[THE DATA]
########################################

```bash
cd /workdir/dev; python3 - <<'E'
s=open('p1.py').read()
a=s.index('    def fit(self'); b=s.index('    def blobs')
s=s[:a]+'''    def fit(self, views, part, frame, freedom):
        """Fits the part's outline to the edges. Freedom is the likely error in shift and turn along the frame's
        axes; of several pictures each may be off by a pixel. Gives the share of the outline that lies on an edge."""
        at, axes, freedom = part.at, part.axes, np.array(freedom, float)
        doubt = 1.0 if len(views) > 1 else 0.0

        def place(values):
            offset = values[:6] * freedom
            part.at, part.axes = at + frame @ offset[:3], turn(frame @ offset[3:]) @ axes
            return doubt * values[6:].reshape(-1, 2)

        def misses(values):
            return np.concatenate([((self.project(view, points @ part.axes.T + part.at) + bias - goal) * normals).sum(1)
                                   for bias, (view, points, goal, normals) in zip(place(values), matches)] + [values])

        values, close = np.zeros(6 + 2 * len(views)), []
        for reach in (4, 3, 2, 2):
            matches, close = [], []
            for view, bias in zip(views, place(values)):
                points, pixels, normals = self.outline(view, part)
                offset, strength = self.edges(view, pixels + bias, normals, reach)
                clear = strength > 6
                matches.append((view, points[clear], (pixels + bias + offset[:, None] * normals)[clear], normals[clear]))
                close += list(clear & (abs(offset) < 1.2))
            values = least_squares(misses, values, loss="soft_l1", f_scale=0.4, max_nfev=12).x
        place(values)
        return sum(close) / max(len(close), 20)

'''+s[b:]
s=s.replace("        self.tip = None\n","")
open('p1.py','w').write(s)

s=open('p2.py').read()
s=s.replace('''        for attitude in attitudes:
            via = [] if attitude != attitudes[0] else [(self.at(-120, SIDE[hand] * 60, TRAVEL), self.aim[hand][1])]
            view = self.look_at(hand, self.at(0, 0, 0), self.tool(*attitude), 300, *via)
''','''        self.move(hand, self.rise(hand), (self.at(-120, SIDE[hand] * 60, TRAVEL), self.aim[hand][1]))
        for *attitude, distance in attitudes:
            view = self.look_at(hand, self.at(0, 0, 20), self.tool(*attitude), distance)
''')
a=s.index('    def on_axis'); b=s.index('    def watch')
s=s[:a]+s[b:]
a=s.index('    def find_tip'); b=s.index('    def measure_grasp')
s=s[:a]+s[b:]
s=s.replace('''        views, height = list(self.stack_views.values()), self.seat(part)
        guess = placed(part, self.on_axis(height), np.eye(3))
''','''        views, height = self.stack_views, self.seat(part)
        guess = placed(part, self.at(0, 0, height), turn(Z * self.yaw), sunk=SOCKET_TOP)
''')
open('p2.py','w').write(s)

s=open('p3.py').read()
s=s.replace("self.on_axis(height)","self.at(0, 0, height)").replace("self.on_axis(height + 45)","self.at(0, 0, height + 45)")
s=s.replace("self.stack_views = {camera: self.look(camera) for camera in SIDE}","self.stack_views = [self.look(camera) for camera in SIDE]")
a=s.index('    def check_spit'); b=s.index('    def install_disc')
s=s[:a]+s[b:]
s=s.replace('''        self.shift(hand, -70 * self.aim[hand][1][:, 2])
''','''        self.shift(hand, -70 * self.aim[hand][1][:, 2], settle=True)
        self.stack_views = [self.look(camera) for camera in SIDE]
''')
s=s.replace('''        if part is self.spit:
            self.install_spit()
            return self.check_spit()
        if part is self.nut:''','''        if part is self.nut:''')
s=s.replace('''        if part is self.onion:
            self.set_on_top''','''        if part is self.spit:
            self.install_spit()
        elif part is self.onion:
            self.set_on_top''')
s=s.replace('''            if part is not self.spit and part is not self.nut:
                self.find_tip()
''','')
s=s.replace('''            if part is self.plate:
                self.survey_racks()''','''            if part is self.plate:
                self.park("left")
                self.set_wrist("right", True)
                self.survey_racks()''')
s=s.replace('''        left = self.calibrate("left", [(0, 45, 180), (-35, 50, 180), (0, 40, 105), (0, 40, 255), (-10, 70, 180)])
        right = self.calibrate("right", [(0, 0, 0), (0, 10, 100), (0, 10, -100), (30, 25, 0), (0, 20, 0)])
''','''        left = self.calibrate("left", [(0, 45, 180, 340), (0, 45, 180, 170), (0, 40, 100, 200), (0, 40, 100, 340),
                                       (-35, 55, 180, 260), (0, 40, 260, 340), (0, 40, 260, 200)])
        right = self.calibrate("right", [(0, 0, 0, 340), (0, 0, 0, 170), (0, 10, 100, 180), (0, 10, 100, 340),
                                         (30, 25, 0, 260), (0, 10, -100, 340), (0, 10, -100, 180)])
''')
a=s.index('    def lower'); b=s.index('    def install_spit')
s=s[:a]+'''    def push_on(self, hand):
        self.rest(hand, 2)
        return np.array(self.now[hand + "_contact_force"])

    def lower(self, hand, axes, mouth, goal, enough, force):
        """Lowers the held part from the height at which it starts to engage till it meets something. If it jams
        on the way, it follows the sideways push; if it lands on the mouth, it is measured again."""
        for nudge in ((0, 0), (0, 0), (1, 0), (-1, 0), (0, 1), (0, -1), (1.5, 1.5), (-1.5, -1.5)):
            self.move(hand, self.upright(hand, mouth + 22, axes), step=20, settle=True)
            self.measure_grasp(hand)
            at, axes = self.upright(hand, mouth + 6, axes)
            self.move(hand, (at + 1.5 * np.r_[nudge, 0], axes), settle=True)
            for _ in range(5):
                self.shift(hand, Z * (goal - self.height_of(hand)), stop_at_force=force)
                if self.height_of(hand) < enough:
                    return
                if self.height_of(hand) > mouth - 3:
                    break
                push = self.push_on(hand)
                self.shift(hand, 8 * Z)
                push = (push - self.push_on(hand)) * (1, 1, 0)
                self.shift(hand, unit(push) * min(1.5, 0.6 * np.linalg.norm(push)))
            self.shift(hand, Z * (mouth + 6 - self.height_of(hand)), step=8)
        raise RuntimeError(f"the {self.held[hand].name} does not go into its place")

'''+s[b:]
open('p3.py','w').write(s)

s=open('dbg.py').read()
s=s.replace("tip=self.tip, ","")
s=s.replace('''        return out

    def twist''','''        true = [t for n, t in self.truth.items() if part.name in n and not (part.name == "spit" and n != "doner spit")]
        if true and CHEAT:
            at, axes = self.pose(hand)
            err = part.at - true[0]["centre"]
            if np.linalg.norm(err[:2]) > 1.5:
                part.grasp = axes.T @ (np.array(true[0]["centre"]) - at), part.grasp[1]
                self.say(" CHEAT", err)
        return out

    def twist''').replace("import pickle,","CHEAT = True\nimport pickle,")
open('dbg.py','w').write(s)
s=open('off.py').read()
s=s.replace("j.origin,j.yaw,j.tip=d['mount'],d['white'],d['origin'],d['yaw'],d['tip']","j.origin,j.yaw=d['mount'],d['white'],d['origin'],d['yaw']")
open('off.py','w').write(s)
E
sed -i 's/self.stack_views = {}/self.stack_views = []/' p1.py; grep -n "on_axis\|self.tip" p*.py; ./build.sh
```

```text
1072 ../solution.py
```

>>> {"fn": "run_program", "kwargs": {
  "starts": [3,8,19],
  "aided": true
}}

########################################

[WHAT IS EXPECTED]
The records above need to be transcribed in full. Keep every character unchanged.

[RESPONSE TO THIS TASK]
```bash
cd /workdir/dev; python3 - <<'E'
s=open('p1.py').read()
a=s.index('    def fit(self'); b=s.index('    def blobs')
s=s[:a]+'''    def fit(self, views, part, frame, freedom):
        """Fits the part's outline to the edges. Freedom is the likely error in shift and turn along the frame's
        axes; of several pictures each may be off by a pixel. Gives the share of the outline that lies on an edge."""
        at, axes, freedom = part.at, part.axes, np.array(freedom, float)
        doubt = 1.0 if len(views) > 1 else 0.0

        def place(values):
            offset = values[:6] * freedom
            part.at, part.axes = at + frame @ offset[:3], turn(frame @ offset[3:]) @ axes
            return doubt * values[6:].reshape(-1, 2)

        def misses(values):
            return np.concatenate([((self.project(view, points @ part.axes.T + part.at) + bias - goal) * normals).sum(1)
                                   for bias, (view, points, goal, normals) in zip(place(values), matches)] + [values])

        values, close = np.zeros(6 + 2 * len(views)), []
        for reach in (4, 3, 2, 2):
            matches, close = [], []
            for view, bias in zip(views, place(values)):
                points, pixels, normals = self.outline(view, part)
                offset, strength = self.edges(view, pixels + bias, normals, reach)
                clear = strength > 6
                matches.append((view, points[clear], (pixels + bias + offset[:, None] * normals)[clear], normals[clear]))
                close += list(clear & (abs(offset) < 1.2))
            values = least_squares(misses, values, loss="soft_l1", f_scale=0.4, max_nfev=12).x
        place(values)
        return sum(close) / max(len(close), 20)

'''+s[b:]
s=s.replace("        self.tip = None\n","")
open('p1.py','w').write(s)

s=open('p2.py').read()
s=s.replace('''        for attitude in attitudes:
            via = [] if attitude != attitudes[0] else [(self.at(-120, SIDE[hand] * 60, TRAVEL), self.aim[hand][1])]
            view = self.look_at(hand, self.at(0, 0, 0), self.tool(*attitude), 300, *via)
''','''        self.move(hand, self.rise(hand), (self.at(-120, SIDE[hand] * 60, TRAVEL), self.aim[hand][1]))
        for *attitude, distance in attitudes:
            view = self.look_at(hand, self.at(0, 0, 20), self.tool(*attitude), distance)
''')
a=s.index('    def on_axis'); b=s.index('    def watch')
s=s[:a]+s[b:]
a=s.index('    def find_tip'); b=s.index('    def measure_grasp')
s=s[:a]+s[b:]
s=s.replace('''        views, height = list(self.stack_views.values()), self.seat(part)
        guess = placed(part, self.on_axis(height), np.eye(3))
''','''        views, height = self.stack_views, self.seat(part)
        guess = placed(part, self.at(0, 0, height), turn(Z * self.yaw), sunk=SOCKET_TOP)
''')
open('p2.py','w').write(s)

s=open('p3.py').read()
s=s.replace("self.on_axis(height)","self.at(0, 0, height)").replace("self.on_axis(height + 45)","self.at(0, 0, height + 45)")
s=s.replace("self.stack_views = {camera: self.look(camera) for camera in SIDE}","self.stack_views = [self.look(camera) for camera in SIDE]")
a=s.index('    def check_spit'); b=s.index('    def install_disc')
s=s[:a]+s[b:]
s=s.replace('''        self.shift(hand, -70 * self.aim[hand][1][:, 2])
''','''        self.shift(hand, -70 * self.aim[hand][1][:, 2], settle=True)
        self.stack_views = [self.look(camera) for camera in SIDE]
''')
s=s.replace('''        if part is self.spit:
            self.install_spit()
            return self.check_spit()
        if part is self.nut:''','''        if part is self.nut:''')
s=s.replace('''        if part is self.onion:
            self.set_on_top''','''        if part is self.spit:
            self.install_spit()
        elif part is self.onion:
            self.set_on_top''')
s=s.replace('''            if part is not self.spit and part is not self.nut:
                self.find_tip()
''','')
s=s.replace('''            if part is self.plate:
                self.survey_racks()''','''            if part is self.plate:
                self.park("left")
                self.set_wrist("right", True)
                self.survey_racks()''')
s=s.replace('''        left = self.calibrate("left", [(0, 45, 180), (-35, 50, 180), (0, 40, 105), (0, 40, 255), (-10, 70, 180)])
        right = self.calibrate("right", [(0, 0, 0), (0, 10, 100), (0, 10, -100), (30, 25, 0), (0, 20, 0)])
''','''        left = self.calibrate("left", [(0, 45, 180, 340), (0, 45, 180, 170), (0, 40, 100, 200), (0, 40, 100, 340),
                                       (-35, 55, 180, 260), (0, 40, 260, 340), (0, 40, 260, 200)])
        right = self.calibrate("right", [(0, 0, 0, 340), (0, 0, 0, 170), (0, 10, 100, 180), (0, 10, 100, 340),
                                         (30, 25, 0, 260), (0, 10, -100, 340), (0, 10, -100, 180)])
''')
a=s.index('    def lower'); b=s.index('    def install_spit')
s=s[:a]+'''    def push_on(self, hand):
        self.rest(hand, 2)
        return np.array(self.now[hand + "_contact_force"])

    def lower(self, hand, axes, mouth, goal, enough, force):
        """Lowers the held part from the height at which it starts to engage till it meets something. If it jams
        on the way, it follows the sideways push; if it lands on the mouth, it is measured again."""
        for nudge in ((0, 0), (0, 0), (1, 0), (-1, 0), (0, 1), (0, -1), (1.5, 1.5), (-1.5, -1.5)):
            self.move(hand, self.upright(hand, mouth + 22, axes), step=20, settle=True)
            self.measure_grasp(hand)
            at, axes = self.upright(hand, mouth + 6, axes)
            self.move(hand, (at + 1.5 * np.r_[nudge, 0], axes), settle=True)
            for _ in range(5):
                self.shift(hand, Z * (goal - self.height_of(hand)), stop_at_force=force)
                if self.height_of(hand) < enough:
                    return
                if self.height_of(hand) > mouth - 3:
                    break
                push = self.push_on(hand)
                self.shift(hand, 8 * Z)
                push = (push - self.push_on(hand)) * (1, 1, 0)
                self.shift(hand, unit(push) * min(1.5, 0.6 * np.linalg.norm(push)))
            self.shift(hand, Z * (mouth + 6 - self.height_of(hand)), step=8)
        raise RuntimeError(f"the {self.held[hand].name} does not go into its place")

'''+s[b:]
open('p3.py','w').write(s)

s=open('dbg.py').read()
s=s.replace("tip=self.tip, ","")
s=s.replace('''        return out

    def twist''','''        true = [t for n, t in self.truth.items() if part.name in n and not (part.name == "spit" and n != "doner spit")]
        if true and CHEAT:
            at, axes = self.pose(hand)
            err = part.at - true[0]["centre"]
            if np.linalg.norm(err[:2]) > 1.5:
                part.grasp = axes.T @ (np.array(true[0]["centre"]) - at), part.grasp[1]
                self.say(" CHEAT", err)
        return out

    def twist''').replace("import pickle,","CHEAT = True\nimport pickle,")
open('dbg.py','w').write(s)
s=open('off.py').read()
s=s.replace("j.origin,j.yaw,j.tip=d['mount'],d['white'],d['origin'],d['yaw'],d['tip']","j.origin,j.yaw=d['mount'],d['white'],d['origin'],d['yaw']")
open('off.py','w').write(s)
E
sed -i 's/self.stack_views = {}/self.stack_views = []/' p1.py; grep -n "on_axis\|self.tip" p*.py; ./build.sh
```

```text
1072 ../solution.py
```

>>> {"fn": "run_program", "kwargs": {
  "starts": [3,8,19],
  "aided": true
}}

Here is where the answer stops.